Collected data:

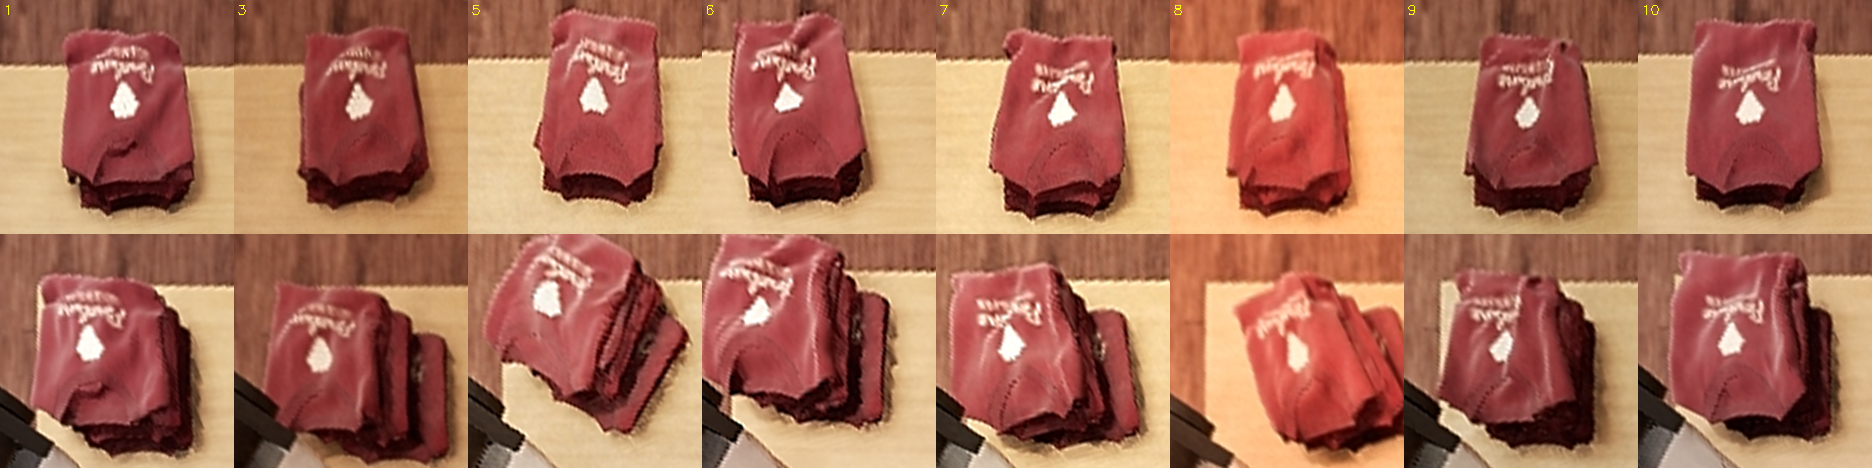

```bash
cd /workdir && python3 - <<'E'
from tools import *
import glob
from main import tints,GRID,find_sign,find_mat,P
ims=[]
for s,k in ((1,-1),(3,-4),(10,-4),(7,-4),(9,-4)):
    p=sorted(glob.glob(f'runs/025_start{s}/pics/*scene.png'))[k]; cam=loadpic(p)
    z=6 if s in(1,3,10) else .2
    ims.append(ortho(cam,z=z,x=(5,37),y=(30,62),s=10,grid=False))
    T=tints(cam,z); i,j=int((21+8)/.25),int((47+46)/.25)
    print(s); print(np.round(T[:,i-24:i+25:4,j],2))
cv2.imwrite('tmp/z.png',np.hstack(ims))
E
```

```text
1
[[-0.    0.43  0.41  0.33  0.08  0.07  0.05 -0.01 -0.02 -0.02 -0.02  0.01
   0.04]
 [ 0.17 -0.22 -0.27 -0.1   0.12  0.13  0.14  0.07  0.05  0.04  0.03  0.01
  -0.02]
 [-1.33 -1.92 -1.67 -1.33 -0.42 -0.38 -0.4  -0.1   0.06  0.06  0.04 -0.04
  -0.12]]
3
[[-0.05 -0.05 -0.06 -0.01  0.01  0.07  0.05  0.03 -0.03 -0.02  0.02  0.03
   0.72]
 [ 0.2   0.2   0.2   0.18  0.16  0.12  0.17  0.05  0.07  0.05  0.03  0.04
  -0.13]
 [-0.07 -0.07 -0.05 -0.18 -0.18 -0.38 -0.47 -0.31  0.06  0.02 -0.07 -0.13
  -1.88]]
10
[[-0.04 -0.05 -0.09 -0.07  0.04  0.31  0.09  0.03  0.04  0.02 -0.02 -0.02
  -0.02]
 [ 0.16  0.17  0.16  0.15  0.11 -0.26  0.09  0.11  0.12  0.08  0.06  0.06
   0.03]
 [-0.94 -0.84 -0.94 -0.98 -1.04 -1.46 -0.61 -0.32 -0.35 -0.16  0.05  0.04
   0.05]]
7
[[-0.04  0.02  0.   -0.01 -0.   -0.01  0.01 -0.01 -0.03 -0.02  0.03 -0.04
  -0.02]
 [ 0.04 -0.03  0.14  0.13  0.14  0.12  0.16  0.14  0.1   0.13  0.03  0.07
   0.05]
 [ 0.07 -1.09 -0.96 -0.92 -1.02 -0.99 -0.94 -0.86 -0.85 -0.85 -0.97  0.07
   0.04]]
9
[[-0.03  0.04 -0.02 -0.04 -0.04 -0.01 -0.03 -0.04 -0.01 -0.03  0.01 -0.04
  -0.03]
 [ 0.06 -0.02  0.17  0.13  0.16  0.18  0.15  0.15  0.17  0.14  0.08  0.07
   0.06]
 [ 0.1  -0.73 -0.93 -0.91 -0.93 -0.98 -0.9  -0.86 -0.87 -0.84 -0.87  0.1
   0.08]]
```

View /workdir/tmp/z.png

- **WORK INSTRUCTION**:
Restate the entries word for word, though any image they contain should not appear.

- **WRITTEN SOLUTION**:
```bash
cd /workdir && python3 - <<'E'
from tools import *
import glob
from main import tints,GRID,find_sign,find_mat,P
ims=[]
for s,k in ((1,-1),(3,-4),(10,-4),(7,-4),(9,-4)):
    p=sorted(glob.glob(f'runs/025_start{s}/pics/*scene.png'))[k]; cam=loadpic(p)
    z=6 if s in(1,3,10) else .2
    ims.append(ortho(cam,z=z,x=(5,37),y=(30,62),s=10,grid=False))
    T=tints(cam,z); i,j=int((21+8)/.25),int((47+46)/.25)
    print(s); print(np.round(T[:,i-24:i+25:4,j],2))
cv2.imwrite('tmp/z.png',np.hstack(ims))
E
```

```text
1
[[-0.    0.43  0.41  0.33  0.08  0.07  0.05 -0.01 -0.02 -0.02 -0.02  0.01
   0.04]
 [ 0.17 -0.22 -0.27 -0.1   0.12  0.13  0.14  0.07  0.05  0.04  0.03  0.01
  -0.02]
 [-1.33 -1.92 -1.67 -1.33 -0.42 -0.38 -0.4  -0.1   0.06  0.06  0.04 -0.04
  -0.12]]
3
[[-0.05 -0.05 -0.06 -0.01  0.01  0.07  0.05  0.03 -0.03 -0.02  0.02  0.03
   0.72]
 [ 0.2   0.2   0.2   0.18  0.16  0.12  0.17  0.05  0.07  0.05  0.03  0.04
  -0.13]
 [-0.07 -0.07 -0.05 -0.18 -0.18 -0.38 -0.47 -0.31  0.06  0.02 -0.07 -0.13
  -1.88]]
10
[[-0.04 -0.05 -0.09 -0.07  0.04  0.31  0.09  0.03  0.04  0.02 -0.02 -0.02
  -0.02]
 [ 0.16  0.17  0.16  0.15  0.11 -0.26  0.09  0.11  0.12  0.08  0.06  0.06
   0.03]
 [-0.94 -0.84 -0.94 -0.98 -1.04 -1.46 -0.61 -0.32 -0.35 -0.16  0.05  0.04
   0.05]]
7
[[-0.04  0.02  0.   -0.01 -0.   -0.01  0.01 -0.01 -0.03 -0.02  0.03 -0.04
  -0.02]
 [ 0.04 -0.03  0.14  0.13  0.14  0.12  0.16  0.14  0.1   0.13  0.03  0.07
   0.05]
 [ 0.07 -1.09 -0.96 -0.92 -1.02 -0.99 -0.94 -0.86 -0.85 -0.85 -0.97  0.07
   0.04]]
9
[[-0.03  0.04 -0.02 -0.04 -0.04 -0.01 -0.03 -0.04 -0.01 -0.03  0.01 -0.04
  -0.03]
 [ 0.06 -0.02  0.17  0.13  0.16  0.18  0.15  0.15  0.17  0.14  0.08  0.07
   0.06]
 [ 0.1  -0.73 -0.93 -0.91 -0.93 -0.98 -0.9  -0.86 -0.87 -0.84 -0.87  0.1
   0.08]]
```

View /workdir/tmp/z.png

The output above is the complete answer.